- Theatrical release poster
- Directed by: L. G. Ravichandar
- Written by: L. G. Ravichandar
- Produced by: V. T. Rethishkumar
- Starring: Santhosh Prathap Chandini Tamilarasan
- Cinematography: R. S. Selva
- Edited by: A. M. Rajamohammed
- Music by: Hitesh Murugavel
- Production company: Cinema Platform
- Release date: 27 December 2019;
- Country: India
- Language: Tamil

= Naan Avalai Sandhitha Pothu =

Naan Avalai Sandhitha Pothu is a 2019 Indian Tamil-language drama film written and directed by L. G. Ravichandar. The film features Santhosh Prathap and Chandini Tamilarasan in the leading roles. The film began production in early 2016 and was released on 27 December 2019.

== Production ==
The film is set in 1995–96 and is a fictionalised account of a real incident, and was shot in places like Tenkasi, Courtallam, and Papanasam.

== Soundtrack ==
Soundtrack was composed by Hitesh Murugavel.

Track listing
| No. | Title | Lyrics | Singer(s) | Length |
|---|---|---|---|---|
| 1. | "Raavaa Naanum" | L G Ravichandar | Tippu |  |
| 2. | "Allikollava" | L G Ravichandar | Pawan, Saritha |  |
| 3. | "Poo Meedhu" | Na. Muthukumar | Vijay Yesudas |  |
| 4. | "Kannadi Kanavugale" | Arivumathi | Vijay Yesudas |  |

== Reception ==
Thinkal Menon of The Times of India wrote, "The story has necessary elements for a 90s family drama, but the fact that we are currently two decades ahead makes it difficult for one to connect with the happenings in it. [..] The lack of detailing and inclusion of some outdated scenes are the major reasons why the film fails to impress". Dinamalar gave the film a rating of two out of five.

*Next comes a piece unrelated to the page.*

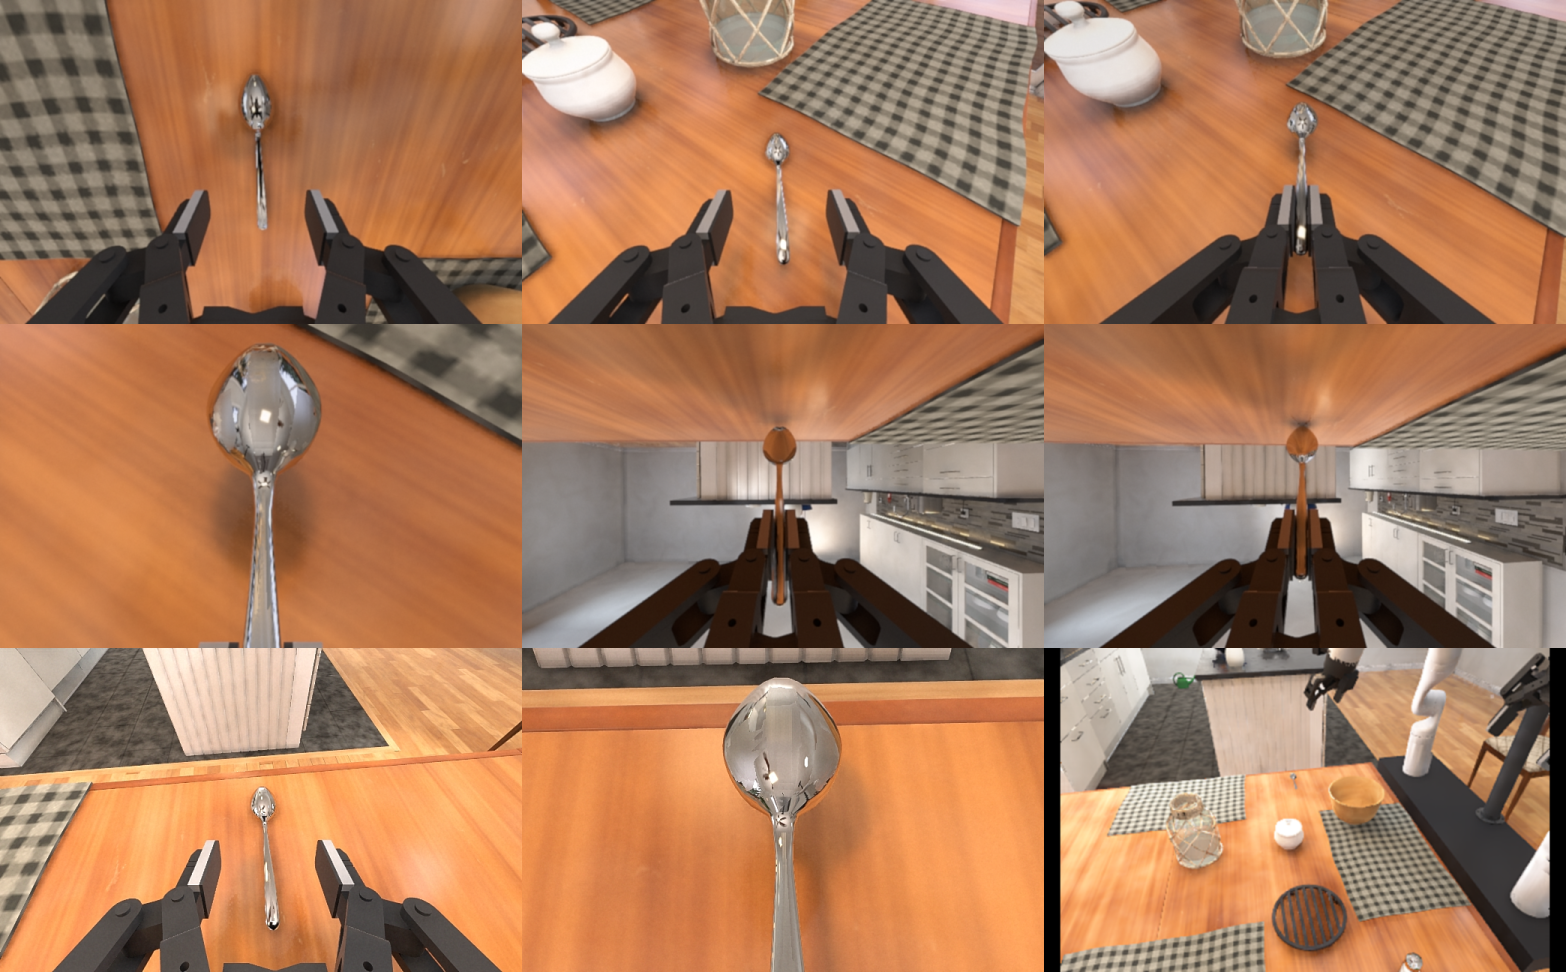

Anupama Subramanian of Deccan Chronicle wrote that "The only bright spot in the film is the portions involving ace Malayalam actor Innocent". Maalai Malar called the film "emotional". Aaditya Anand M of News Today wrote, "Despite a slow first half, the film takes off only in the second half". He added, "Making a movie about one's own life is not easy and Ravichander, especially for that touching climax, deserves special applause for making this film".